明日に備える女性
おはようございます
今週も頑張る!
(そう来るか!)
偶然か必然か、どうやらアルシャが追っているという男と、明日やってくる領主は同一人物のようだ。そして凄腕の護衛というのは間違いなく騎士団の隊長の事に違いない。
「どうした? 何やら思う所があるようだが」
俺の表情を見たアルシャが疑問の声を投げかけてくる。別の隠すような事でもないだろう。頭の中で整理した情報を、俺はアルシャに対して説明する。
「なっ!? まさかそんな……」
俺の言葉を聞き、アルシャも驚愕の表情を浮かべている。まさか騎士団が、それも隊長クラスの者が関わっているなど思ってもいなかったのだろう。
「中々面白い展開になってきたね」
パフェを食べながらレイシアが笑みを浮かべている。面白いどころか正直厄介事が起きそうな気がしてならない。

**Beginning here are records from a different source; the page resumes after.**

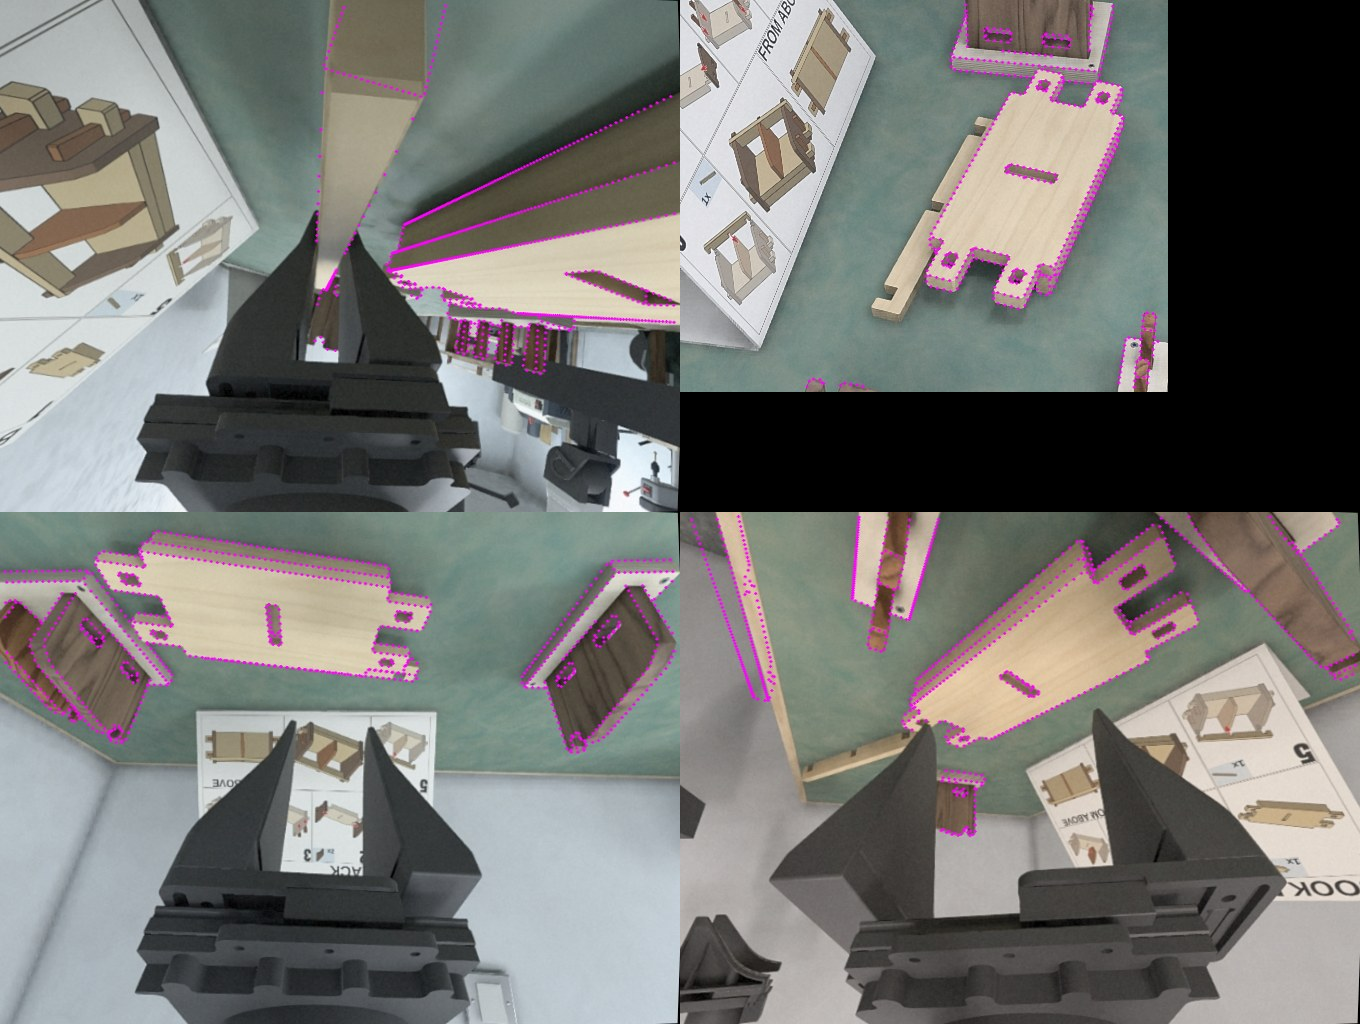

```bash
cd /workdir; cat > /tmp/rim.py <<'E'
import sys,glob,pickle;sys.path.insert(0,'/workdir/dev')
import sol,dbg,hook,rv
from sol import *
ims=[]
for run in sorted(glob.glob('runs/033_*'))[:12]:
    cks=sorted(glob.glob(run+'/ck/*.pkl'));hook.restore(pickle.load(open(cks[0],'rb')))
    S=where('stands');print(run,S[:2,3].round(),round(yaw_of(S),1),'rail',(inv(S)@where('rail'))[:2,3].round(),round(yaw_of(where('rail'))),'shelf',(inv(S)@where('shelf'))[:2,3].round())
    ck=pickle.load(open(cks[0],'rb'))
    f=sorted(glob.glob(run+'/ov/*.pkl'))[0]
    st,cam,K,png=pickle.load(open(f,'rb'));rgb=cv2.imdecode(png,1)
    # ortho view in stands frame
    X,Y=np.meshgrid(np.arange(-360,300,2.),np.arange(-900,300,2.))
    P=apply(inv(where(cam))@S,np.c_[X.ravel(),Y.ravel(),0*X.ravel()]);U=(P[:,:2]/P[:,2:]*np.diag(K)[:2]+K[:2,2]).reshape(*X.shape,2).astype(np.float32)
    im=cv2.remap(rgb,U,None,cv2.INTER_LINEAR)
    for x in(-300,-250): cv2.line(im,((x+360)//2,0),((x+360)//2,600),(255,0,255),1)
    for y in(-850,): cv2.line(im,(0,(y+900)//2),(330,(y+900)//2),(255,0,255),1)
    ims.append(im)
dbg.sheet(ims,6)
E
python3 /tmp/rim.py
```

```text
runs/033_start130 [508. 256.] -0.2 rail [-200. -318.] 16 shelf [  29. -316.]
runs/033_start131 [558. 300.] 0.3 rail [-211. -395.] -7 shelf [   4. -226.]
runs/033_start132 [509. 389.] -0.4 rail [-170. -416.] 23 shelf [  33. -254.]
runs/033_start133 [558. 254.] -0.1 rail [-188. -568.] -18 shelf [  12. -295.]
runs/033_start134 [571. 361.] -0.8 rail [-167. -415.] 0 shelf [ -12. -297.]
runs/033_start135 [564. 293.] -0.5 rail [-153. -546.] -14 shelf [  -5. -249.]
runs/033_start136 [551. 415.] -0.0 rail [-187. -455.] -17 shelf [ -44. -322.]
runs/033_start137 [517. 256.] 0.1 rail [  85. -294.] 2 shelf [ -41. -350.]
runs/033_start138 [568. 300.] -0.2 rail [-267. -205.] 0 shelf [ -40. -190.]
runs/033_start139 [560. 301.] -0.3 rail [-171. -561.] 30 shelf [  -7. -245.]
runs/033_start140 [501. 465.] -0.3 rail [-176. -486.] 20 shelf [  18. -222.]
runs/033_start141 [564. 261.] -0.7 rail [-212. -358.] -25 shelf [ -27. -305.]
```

「就任式は明日の朝から開催されるみたいだね。誰でも見に行けるから、運が良ければ接触できるんじゃないかな?」
「誰でも……という事は私も参加できるのか?」
「問題ないと思うよ。というより一般人が領主様を直接見られるのはそれくらいの時しかないしね」
レイシア曰く、明日の朝から新領主誕生のお披露目会があるようだ。護衛の者ならともかく、普通の一般人は領主と顔を合わす機会がほとんどない。面会の理由を述べ、それが承認された上で、ようやく時間を取ってもらう事ができるのだ。
「アルシャが面会を希望しても会えるのは相当先になると思う」
「なら明日の機会を逃す訳にはいかない……という事になるな」
普段からこの町に住んでいる者ならともかく、いきなり他所からやってきたアルシャが面会を申し込んだとしても、おそらく通らないだろう。接触するとなれば、チャンスはおそらく明日しかない。
(まぁ俺は強行突破して乗り込んだけど……)
苦い記憶がよみがえる。オークの群れ騒動の時、俺は強引に屋敷に乗り込んで領主に話をしにいった。最も聞き入れてもらう事はできず、騎士団の者たちに追われる羽目になったのだが。
「了解した。明日の就任式、私も参加させてもらおう」
「俺も参加するよ。どんな人なのか気になるし。レイシアはどうするんだ?」
「私はパスしようかな。お偉いさんの話なんて聞いてるだけでも頭が痛くなりそうだし。適当にそこら辺をぶらつく事にするよ」
てっきりレイシアも参加するものだと思っていたが、予想外の答えが返ってきた。ともあれ、明日レイシアが参加しないのであれば、少なくとも就任式で激しい争いが起こる事はないだろう。
「…………何か失礼な事考えてない?」
ジト目でレイシアがこちらを見つめてくる。またこのパターンか。どうもからかわれているような気がするが、とりあえずないとだけ答えておく。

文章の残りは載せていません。